Publié le 28/06/2015 à 21h06

Rien n'est plus légitime, sur le principe, que l'appel au peuple grec pour décider de son avenir dans la zone euro. Il y a quatre ans, le refus de Nicolas Sarkozy et d'Angela Merkel du projet de référendum proposé par l'alors Premier ministre socialiste Georges Papandreou - certes improvisé alors que les marchés paniquaient - a lourdement pesé sur les développements ultérieurs de la crise. Nourri de culture sociale-démocrate scandinave, le leader du Pasok estimait que les sacrifices imposés par le maintien dans la monnaie unique devaient être pleinement assumés par ses concitoyens. Le pari d'Aléxis Tsípras est différent. Il appelle les électeurs à rejeter par «un grand non l'ultimatum» des créanciers, tout en affirmant que cela n'impliquera pas une sortie de l'euro. Ce sont des propos irresponsables, d'autant que ce recours décidé au Parlement - avec le soutien de l'extrême droite, qui est son partenaire de coalition, et des néonazis d'Aube dorée - a surgi alors même qu'un accord semblait imminent à Bruxelles. On peut comprendre la lassitude de l'opinion grecque après des années d'austérité qui ont fait chuter de 25 % le PIB et augmenté une dette qui culmine à 180 % du PIB, même si l'économie grise continue de prospérer. La sortie de la zone euro aggraverait encore la situation, notamment pour les plus démunis. Les Grecs en sont conscients.

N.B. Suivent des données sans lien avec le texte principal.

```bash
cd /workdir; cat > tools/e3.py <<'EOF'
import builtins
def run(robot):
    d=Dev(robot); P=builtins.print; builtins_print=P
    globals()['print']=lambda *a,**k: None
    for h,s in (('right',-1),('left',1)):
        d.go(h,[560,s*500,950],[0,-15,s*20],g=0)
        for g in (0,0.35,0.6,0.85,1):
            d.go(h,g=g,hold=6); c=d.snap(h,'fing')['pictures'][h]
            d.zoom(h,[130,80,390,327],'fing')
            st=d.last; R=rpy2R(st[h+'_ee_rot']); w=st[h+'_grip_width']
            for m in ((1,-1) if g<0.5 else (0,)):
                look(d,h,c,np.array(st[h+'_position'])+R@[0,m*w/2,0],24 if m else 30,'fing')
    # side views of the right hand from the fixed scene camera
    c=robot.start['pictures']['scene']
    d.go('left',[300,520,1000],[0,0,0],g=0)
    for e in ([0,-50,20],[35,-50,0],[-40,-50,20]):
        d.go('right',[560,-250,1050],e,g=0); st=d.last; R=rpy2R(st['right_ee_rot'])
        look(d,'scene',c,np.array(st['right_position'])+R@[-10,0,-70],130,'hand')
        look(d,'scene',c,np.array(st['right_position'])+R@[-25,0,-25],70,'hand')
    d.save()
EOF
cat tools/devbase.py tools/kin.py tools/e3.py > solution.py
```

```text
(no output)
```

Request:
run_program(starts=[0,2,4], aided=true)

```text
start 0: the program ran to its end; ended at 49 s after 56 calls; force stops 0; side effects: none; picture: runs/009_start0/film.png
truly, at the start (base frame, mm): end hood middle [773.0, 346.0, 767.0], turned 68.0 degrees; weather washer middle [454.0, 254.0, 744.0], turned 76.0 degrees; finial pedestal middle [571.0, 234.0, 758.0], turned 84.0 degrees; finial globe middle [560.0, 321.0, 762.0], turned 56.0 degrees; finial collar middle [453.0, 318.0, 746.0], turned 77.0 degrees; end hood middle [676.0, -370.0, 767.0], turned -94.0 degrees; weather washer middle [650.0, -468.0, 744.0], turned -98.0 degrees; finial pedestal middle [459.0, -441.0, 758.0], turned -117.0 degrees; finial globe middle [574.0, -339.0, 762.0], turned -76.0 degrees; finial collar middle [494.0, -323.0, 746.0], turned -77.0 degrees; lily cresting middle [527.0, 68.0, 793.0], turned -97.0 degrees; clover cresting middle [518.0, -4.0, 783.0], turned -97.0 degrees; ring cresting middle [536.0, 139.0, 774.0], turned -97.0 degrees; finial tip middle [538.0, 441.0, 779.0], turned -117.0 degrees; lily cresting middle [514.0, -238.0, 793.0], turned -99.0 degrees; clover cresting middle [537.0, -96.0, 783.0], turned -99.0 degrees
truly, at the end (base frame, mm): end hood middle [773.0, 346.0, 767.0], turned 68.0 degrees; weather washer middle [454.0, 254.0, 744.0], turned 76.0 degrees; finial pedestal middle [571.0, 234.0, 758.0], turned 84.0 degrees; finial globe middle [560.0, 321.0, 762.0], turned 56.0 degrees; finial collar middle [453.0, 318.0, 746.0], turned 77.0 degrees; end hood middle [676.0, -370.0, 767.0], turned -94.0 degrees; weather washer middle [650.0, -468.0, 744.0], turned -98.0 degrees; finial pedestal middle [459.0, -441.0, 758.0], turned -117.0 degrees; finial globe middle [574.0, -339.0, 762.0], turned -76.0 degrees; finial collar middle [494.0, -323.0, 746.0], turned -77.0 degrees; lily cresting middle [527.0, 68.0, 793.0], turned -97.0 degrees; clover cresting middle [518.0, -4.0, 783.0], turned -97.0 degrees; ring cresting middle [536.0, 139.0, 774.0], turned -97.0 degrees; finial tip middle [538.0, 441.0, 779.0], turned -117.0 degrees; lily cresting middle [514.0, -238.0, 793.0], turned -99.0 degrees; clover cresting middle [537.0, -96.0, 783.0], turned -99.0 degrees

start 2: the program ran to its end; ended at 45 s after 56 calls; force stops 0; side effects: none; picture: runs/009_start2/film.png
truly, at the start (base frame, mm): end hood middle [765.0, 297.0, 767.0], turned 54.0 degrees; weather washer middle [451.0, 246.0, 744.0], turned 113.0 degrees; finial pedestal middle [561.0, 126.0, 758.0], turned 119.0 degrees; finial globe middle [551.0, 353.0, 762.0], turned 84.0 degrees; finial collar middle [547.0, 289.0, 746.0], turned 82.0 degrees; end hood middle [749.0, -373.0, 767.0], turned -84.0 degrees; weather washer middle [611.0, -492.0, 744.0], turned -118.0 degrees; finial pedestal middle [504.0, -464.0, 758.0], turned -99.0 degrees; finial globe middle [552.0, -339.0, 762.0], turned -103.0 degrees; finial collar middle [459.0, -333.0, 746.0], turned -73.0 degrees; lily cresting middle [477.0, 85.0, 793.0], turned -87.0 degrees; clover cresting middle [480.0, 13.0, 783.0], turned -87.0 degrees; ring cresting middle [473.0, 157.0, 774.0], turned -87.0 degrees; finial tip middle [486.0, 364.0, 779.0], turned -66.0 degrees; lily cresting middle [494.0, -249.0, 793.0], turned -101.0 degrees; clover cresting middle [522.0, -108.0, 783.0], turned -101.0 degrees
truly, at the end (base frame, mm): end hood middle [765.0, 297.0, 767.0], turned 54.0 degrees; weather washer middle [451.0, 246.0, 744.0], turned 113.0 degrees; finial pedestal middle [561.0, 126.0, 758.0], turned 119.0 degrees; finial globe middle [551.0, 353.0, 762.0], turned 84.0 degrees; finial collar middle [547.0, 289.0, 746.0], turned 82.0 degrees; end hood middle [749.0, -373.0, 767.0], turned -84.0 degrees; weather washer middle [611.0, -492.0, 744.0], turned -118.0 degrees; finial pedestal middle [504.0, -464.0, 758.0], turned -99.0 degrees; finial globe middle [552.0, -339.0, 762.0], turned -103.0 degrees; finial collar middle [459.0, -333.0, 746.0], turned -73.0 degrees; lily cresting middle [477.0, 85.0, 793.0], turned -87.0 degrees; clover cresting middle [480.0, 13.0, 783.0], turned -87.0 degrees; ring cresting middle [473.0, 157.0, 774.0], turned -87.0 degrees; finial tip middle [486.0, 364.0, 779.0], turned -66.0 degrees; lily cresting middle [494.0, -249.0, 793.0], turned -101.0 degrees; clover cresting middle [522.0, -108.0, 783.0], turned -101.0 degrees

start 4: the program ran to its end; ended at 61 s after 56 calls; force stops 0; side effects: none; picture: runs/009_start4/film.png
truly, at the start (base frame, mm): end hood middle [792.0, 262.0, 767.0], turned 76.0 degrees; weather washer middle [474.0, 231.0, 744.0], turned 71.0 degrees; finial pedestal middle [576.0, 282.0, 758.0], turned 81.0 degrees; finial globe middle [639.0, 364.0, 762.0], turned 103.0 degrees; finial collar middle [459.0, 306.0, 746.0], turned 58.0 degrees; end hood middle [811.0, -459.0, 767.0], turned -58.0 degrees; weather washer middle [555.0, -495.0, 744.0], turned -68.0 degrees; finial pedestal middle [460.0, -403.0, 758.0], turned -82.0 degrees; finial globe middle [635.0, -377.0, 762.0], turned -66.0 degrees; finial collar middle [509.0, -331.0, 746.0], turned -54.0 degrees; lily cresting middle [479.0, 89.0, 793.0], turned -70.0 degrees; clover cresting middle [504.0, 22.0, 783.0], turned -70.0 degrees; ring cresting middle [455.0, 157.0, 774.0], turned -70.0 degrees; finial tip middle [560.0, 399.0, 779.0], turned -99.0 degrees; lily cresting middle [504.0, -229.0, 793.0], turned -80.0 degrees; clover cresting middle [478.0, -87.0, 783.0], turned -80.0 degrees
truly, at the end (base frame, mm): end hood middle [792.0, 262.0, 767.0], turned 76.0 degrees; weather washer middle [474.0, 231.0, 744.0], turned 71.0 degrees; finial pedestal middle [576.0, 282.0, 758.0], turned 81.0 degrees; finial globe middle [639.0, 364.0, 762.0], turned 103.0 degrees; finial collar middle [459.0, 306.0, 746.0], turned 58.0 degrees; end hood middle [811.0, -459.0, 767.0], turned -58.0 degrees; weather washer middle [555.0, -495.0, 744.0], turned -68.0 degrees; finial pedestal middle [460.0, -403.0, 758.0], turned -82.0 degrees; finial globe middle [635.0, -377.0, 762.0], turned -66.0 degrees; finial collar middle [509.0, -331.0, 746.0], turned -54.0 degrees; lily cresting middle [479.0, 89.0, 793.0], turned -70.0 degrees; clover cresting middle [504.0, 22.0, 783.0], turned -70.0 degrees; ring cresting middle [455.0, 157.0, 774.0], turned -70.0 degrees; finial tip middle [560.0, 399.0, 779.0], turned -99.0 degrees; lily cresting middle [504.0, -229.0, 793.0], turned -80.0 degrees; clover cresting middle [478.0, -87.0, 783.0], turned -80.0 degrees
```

Malgré la popularité toujours bien réelle de Syriza, ils restent massivement favorables à l'euro et, selon les premiers sondages, ils approuveraient le plan européen. Les règles de la zone euro que rappellent les 18 autres membres ont été et sont fixées par des gouvernements élus démocratiquement qui sont tout aussi légitimes que celui de la Grèce et ont le soutien de leurs opinions publiques. Ils espèrent encore éviter le pire - le Grexit - et l'encore pire, c'est-à-dire les risques d'une dérive hors de l'UE d'un pays dont la position géostratégique n'a jamais été aussi importante face à un Moyen-Orient en plein chaos, à une Turquie entrant dans une zone de turbulence et au cœur de Balkans où la paix reste fragile. C'est aussi pour cela qu'il faut à tout prix éviter de perdre la Grèce.